ET Research Inc. is an ESOP or employee stock ownership plan, which gives employees an ownership interest through shares allocated to them. The shares are held in an ESOP trust until the employee retires or leaves the company. An ESOP is a form of retirement plan, and similar to a 401(k) or pension plan, this is frequently an individual’s most valuable asset.

The annual filing for the ET Research ESOP shows 85 participants with account balances at the end of 2015, the most recent year reported. Dale Stevens is listed as the administrator of the plan, and his company is listed as Break-Thru Benefits in Spokane. He did not reply to a request for comment. The number for Sheryl Manchester, president of ET Research and the plan sponsor, is no longer in service. Mike Merritt is listed as trustee of ET Research Inc. ESOP, and also operates Merritt Accounting.

Reached in July, he said their bankruptcy attorney had advised all of them not to comment.

Scott Skinner, a bankruptcy attorney with Detroit Lawyers and a specialist in ESOPs, wrote in a blog post that whether ESOP shareholders get their money back or not depends on the structure of the plan.

Clients out of luck

As for clients of the four closed centers, who in many cases paid for programs in advance, they will have to line up at the end of the long list of creditors. Patten said the franchisor would continue to provide some products to support customers’ programs, such as guided imagery recordings, but obviously could not provide the hypnosis and other services that were offered in the stores.

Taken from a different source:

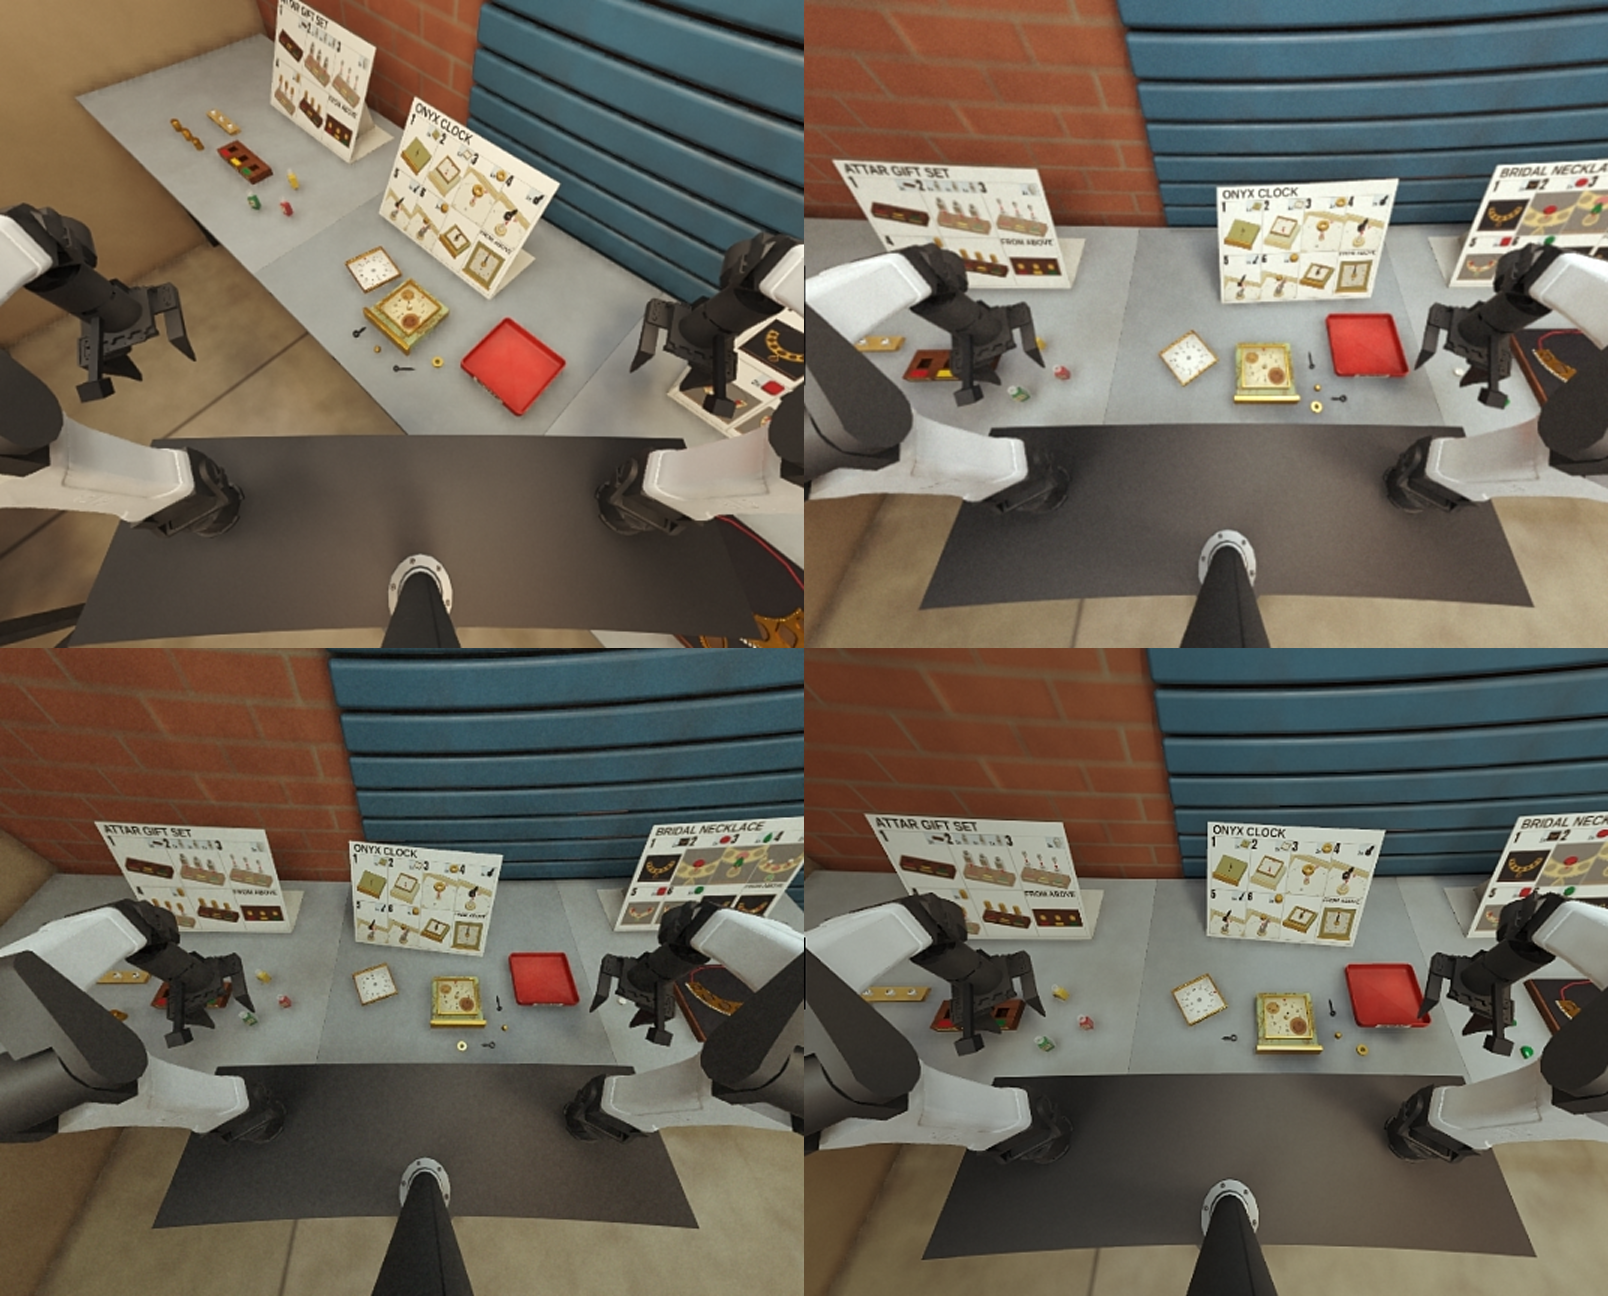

Positive Changes’ website says hypnosis “is supported by renowned research institutions like the National Institutes of Health and the Mayo Clinic. It is safe and natural,” and used for weight loss, smoking cessation and stress management.

In a personal hypnosis session, “your hypnotist will guide you to a state of deep relaxation much like a daydream,” the website says. “You will be fully aware and in control, but in the restful state of heightened alertness your subconscious will be open to positive suggestions for change.” That last phrase is exactly what the franchise itself could use.